Sharpe, Eric J.: Comparative Religion. A History, London, 1975.

Sharpe, Eric J., “The Compatibility of Theological and Religious Studies. Historical, Theological and Contemporary Perspectives,” in: The Council of Societies for the Study of Religion Bulletin, vol. 26, No. 3, 1997, pp. 66-68.

1 comment:

  1. The points that you raise in this post (and the next one) from Eric Sharpe, brought to my mind recollections of my time as one of his undergraduate students at the University of Sydney. Sharpe was very keen to encourage students in religious studies to read widely, to cross over the disciplines, and to cultivate what he called "imaginative sympathy" with the study of the past.

    I also recall his "sighs" when students had blank stares about classic pieces of English literature from the Nineteenth century. He had an occasion to allude to Rudyard Kipling's "Ballad of East and West", and was appalled that almost no-one had heard of Kipling let alone had ever read the Ballad!

    In this regard, I am also reminded of Sharpe's remarks in "Understanding Religion" (London: Duckworth, 1983)pp 16-17:

    "When ordinary Christian students find it almost impossible to enter imaginatively into the Christianity of a hundred years ago, which they dismiss with a phrase such as 'Victorian smugness' or 'imperialistic arrogance', and decline to study more closely, is it not likely that the same difficulty will present itself magnified a thousandfold when the time comes to examine Christian origins or the Protestant Reformation? One suspects in both cases that what is being studied is less the first or sixteenth century than the impression which has left on the mind of the twentieth. And that the personal qualities on which religious studies tries to insist are, in such cases as these, mainly conspicuous by their absence."

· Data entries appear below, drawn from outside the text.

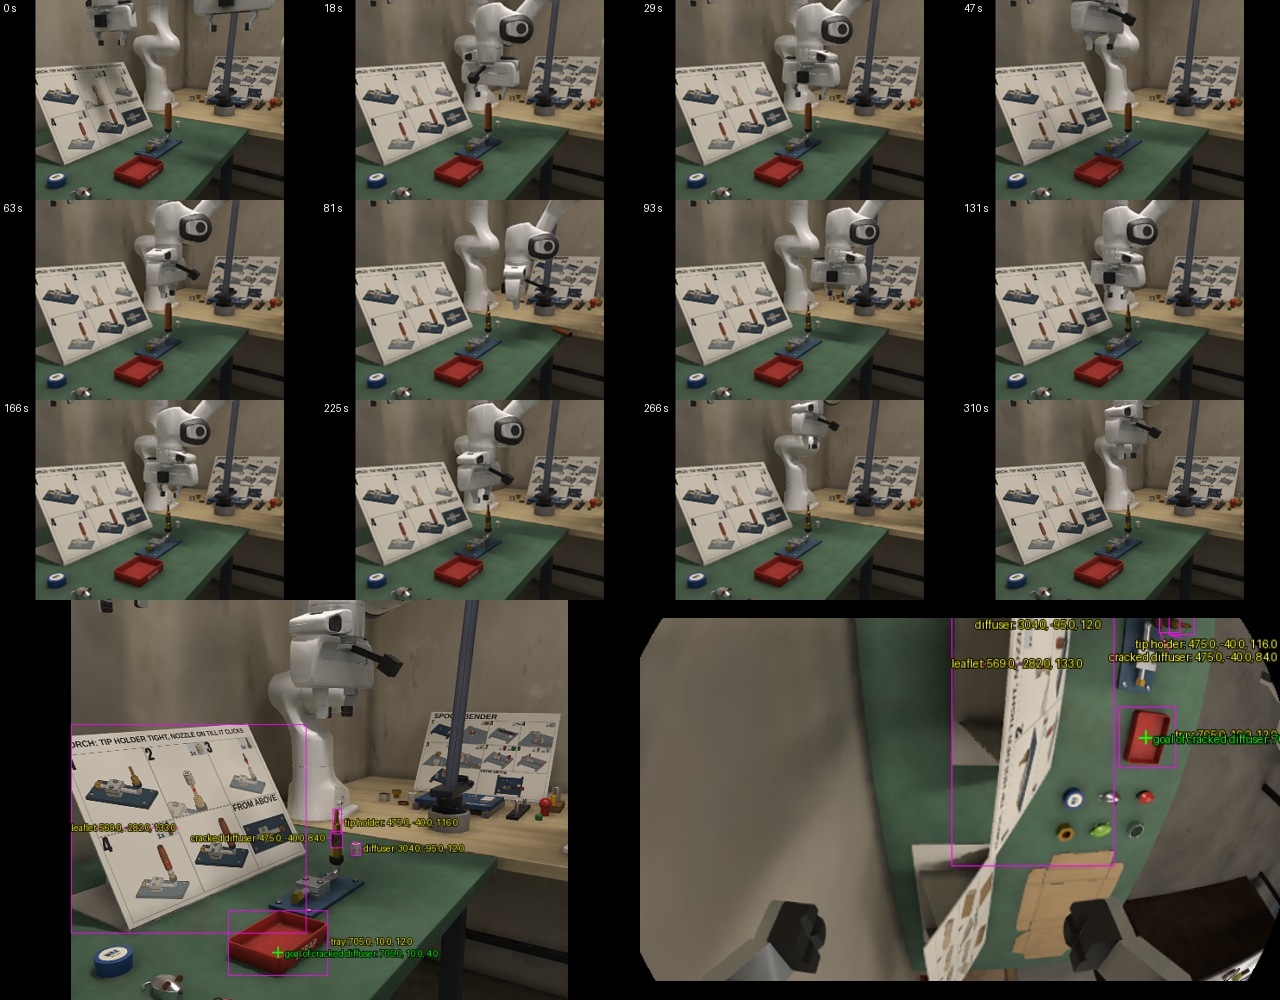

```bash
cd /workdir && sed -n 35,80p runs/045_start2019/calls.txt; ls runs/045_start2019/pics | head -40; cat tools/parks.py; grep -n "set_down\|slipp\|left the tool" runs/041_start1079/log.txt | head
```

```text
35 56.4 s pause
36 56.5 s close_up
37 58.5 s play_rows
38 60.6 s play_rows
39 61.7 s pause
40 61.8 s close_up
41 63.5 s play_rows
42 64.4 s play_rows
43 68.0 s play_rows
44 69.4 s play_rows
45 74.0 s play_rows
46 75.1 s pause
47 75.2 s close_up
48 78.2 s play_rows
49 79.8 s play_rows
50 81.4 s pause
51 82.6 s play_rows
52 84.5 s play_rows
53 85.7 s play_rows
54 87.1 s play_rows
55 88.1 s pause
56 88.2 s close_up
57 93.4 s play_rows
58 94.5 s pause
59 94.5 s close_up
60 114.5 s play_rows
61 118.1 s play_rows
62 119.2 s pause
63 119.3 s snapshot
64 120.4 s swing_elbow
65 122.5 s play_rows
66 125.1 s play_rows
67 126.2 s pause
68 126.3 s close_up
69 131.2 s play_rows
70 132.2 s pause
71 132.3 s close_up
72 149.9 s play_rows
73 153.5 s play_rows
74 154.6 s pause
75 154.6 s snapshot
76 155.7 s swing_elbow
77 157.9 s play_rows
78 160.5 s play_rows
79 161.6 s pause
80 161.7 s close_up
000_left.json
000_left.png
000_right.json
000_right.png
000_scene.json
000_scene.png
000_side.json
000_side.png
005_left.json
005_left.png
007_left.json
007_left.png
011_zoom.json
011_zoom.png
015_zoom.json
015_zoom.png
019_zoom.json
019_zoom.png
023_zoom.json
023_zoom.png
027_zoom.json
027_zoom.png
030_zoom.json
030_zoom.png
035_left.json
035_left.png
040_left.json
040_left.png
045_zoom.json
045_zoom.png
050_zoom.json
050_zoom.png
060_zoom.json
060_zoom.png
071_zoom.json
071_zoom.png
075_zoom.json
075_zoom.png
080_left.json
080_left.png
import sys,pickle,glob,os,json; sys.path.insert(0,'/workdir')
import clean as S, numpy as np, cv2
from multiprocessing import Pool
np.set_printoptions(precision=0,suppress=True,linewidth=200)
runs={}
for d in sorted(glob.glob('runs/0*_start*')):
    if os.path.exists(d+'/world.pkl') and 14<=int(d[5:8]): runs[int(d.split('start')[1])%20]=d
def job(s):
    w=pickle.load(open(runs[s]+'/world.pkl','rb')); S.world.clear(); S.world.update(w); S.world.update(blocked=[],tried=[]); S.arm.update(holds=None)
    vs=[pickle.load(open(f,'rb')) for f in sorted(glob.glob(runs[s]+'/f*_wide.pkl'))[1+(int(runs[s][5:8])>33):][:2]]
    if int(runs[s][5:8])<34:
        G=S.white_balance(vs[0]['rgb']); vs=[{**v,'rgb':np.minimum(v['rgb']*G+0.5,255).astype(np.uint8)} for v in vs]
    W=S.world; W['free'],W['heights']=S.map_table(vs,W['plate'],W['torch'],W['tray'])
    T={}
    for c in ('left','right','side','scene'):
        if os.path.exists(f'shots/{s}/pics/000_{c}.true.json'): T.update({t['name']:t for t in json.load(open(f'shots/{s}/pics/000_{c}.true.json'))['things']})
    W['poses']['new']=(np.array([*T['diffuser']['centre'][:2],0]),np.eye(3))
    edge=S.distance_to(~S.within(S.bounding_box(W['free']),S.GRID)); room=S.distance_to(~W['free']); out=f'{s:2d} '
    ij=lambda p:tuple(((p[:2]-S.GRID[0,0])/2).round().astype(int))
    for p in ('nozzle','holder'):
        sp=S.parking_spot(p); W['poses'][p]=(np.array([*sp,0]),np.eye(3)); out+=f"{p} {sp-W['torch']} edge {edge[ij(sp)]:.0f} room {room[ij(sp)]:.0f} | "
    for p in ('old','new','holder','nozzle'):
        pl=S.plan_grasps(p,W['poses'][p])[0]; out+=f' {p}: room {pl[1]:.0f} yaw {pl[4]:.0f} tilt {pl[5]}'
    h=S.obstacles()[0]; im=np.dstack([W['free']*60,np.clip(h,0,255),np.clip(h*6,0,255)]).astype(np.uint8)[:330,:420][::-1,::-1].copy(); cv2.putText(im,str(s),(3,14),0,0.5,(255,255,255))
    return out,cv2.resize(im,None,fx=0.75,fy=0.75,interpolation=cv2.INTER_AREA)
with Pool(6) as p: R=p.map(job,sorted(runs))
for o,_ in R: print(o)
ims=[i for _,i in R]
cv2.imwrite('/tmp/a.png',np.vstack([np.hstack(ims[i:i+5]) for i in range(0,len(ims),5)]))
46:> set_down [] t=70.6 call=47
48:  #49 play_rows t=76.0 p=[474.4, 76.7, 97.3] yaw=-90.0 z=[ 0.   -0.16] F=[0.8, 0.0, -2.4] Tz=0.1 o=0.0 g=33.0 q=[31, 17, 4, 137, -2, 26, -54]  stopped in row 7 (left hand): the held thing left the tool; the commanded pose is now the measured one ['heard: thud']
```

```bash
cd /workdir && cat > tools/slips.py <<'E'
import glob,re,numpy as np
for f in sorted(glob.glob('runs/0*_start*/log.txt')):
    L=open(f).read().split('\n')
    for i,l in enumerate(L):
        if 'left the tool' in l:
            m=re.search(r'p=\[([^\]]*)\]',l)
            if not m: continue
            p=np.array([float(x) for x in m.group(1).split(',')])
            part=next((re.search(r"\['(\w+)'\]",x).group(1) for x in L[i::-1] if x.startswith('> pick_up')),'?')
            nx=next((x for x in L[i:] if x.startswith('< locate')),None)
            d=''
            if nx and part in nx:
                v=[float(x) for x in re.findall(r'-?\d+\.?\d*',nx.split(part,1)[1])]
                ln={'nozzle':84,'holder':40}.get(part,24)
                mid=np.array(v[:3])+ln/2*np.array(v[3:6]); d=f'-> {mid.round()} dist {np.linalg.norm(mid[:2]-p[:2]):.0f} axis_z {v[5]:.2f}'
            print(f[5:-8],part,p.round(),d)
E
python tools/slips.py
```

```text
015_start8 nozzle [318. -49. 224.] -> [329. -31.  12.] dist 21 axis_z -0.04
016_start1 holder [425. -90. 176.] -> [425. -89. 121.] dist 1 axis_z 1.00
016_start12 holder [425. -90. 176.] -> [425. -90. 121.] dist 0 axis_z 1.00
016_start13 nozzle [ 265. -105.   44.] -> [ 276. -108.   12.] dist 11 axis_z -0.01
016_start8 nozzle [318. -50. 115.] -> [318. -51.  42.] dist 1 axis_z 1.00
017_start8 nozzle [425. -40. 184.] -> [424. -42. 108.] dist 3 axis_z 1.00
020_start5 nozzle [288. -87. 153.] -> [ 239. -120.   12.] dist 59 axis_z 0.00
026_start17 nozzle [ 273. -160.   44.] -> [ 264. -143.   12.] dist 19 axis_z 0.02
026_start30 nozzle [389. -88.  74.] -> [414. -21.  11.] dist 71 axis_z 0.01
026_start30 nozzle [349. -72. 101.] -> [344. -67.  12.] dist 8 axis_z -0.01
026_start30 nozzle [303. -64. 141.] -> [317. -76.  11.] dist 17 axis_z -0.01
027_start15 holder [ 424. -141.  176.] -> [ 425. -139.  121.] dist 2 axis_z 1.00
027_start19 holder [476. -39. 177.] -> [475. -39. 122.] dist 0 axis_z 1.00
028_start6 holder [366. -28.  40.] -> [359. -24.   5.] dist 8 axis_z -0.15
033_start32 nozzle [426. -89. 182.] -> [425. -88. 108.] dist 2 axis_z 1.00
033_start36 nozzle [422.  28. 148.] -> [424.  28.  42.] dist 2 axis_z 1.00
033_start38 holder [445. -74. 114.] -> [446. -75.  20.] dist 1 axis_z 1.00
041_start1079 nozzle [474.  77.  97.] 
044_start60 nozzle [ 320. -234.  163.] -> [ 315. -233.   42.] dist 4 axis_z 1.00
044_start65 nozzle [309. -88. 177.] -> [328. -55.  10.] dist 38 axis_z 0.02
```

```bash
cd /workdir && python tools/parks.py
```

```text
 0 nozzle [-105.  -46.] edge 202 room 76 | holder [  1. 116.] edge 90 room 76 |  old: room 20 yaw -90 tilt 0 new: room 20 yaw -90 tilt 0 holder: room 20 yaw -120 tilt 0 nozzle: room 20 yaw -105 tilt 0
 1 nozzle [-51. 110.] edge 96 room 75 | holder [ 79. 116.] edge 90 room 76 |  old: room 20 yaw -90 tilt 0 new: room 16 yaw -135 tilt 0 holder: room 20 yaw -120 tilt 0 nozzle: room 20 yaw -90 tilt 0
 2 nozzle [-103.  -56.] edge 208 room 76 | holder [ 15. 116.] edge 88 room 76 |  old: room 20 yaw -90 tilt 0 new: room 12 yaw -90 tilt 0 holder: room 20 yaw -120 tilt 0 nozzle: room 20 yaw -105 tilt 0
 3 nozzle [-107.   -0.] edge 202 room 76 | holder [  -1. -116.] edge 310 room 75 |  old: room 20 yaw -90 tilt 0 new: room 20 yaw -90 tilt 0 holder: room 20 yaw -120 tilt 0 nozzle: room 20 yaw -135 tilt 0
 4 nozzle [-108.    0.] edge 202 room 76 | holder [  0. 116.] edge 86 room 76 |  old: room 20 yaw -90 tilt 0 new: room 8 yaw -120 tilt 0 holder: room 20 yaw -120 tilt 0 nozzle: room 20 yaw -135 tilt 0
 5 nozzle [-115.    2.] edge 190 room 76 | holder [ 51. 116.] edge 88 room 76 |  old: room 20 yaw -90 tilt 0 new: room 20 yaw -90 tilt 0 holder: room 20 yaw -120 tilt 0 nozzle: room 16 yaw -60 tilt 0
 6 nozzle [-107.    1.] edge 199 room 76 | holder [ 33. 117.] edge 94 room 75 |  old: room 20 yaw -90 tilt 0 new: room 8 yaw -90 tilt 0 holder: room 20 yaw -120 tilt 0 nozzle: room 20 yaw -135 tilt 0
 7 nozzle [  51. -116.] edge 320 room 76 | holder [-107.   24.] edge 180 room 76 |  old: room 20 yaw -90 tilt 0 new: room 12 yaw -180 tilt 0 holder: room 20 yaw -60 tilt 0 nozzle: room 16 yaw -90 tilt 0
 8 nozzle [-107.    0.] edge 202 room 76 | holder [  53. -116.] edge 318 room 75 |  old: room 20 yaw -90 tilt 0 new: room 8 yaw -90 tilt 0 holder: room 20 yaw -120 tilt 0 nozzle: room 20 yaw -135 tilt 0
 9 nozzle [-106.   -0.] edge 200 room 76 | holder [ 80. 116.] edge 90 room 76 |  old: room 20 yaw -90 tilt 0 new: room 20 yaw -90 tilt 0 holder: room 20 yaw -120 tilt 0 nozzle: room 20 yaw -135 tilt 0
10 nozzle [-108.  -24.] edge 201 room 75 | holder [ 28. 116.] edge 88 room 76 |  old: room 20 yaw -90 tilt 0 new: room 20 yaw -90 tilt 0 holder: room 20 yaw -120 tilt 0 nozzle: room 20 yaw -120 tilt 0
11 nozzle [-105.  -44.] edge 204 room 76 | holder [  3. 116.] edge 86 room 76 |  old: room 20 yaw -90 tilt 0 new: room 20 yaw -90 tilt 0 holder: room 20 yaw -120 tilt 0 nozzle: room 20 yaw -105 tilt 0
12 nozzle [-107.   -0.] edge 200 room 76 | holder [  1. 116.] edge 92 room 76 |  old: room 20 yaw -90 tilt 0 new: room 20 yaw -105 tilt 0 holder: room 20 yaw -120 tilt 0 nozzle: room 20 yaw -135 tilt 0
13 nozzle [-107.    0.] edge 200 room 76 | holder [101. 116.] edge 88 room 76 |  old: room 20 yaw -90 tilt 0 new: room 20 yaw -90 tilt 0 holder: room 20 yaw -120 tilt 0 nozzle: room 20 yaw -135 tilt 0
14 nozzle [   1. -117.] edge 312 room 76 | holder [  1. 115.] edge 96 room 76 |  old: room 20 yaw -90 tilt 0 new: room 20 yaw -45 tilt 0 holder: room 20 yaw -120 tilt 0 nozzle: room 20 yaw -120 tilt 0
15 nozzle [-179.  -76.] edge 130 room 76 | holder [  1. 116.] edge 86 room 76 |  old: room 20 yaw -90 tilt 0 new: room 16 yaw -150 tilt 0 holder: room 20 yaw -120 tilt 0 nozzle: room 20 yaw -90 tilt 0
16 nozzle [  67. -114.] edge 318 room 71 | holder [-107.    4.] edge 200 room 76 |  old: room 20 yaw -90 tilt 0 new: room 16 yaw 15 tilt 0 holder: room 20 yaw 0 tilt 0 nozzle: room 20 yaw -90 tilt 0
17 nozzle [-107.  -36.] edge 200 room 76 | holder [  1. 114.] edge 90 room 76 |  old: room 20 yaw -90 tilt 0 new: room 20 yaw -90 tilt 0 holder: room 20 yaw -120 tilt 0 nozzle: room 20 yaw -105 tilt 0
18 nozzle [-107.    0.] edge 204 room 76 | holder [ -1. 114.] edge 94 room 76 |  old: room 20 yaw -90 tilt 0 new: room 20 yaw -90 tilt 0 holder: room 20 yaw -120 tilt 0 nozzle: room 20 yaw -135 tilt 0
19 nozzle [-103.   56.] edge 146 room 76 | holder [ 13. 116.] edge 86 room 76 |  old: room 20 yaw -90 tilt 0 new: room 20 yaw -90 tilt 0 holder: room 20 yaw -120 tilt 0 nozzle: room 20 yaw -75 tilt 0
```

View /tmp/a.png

    These observations dovetail with Sharpe's concerns that you have highlighted here about amateur efforts to produce scholarship based on novelty and abstruse theorizing.

    If some current religious studies monographs are more concerned with presenting a new impressive theory that is overladen with abstruse "insider" knowledge that only a post-doctoral student would have an inkling about, then undergraduate students forced to read such books will learn more and more about less and less.

    An obsession with writing densely worded jargon is a recipe for defeating the purpose of scholarship and education. It is hardly surprising then that some undergraduates are unable to wade through the material and resort to the dubious cut-and-paste habits of composing tutorial papers based on Wikipedia articles that purport to summarise the central tenets of the scholar's abstruse theory.

    For better or worse, undergraduates today seem to practise an ecology of reading based on bladder-control: who can manage to reach the last page before needing both physiological and intellectual relief. While some students almost feel amputated if their mobile phone is switched off and struggle to concentrate for extensive periods of time on reading a book, the problem for education is only exacerbated when the books that students are expected to read are so dense that one needs a computer and the prophet Elijah to assist the reader in decoding what has been written!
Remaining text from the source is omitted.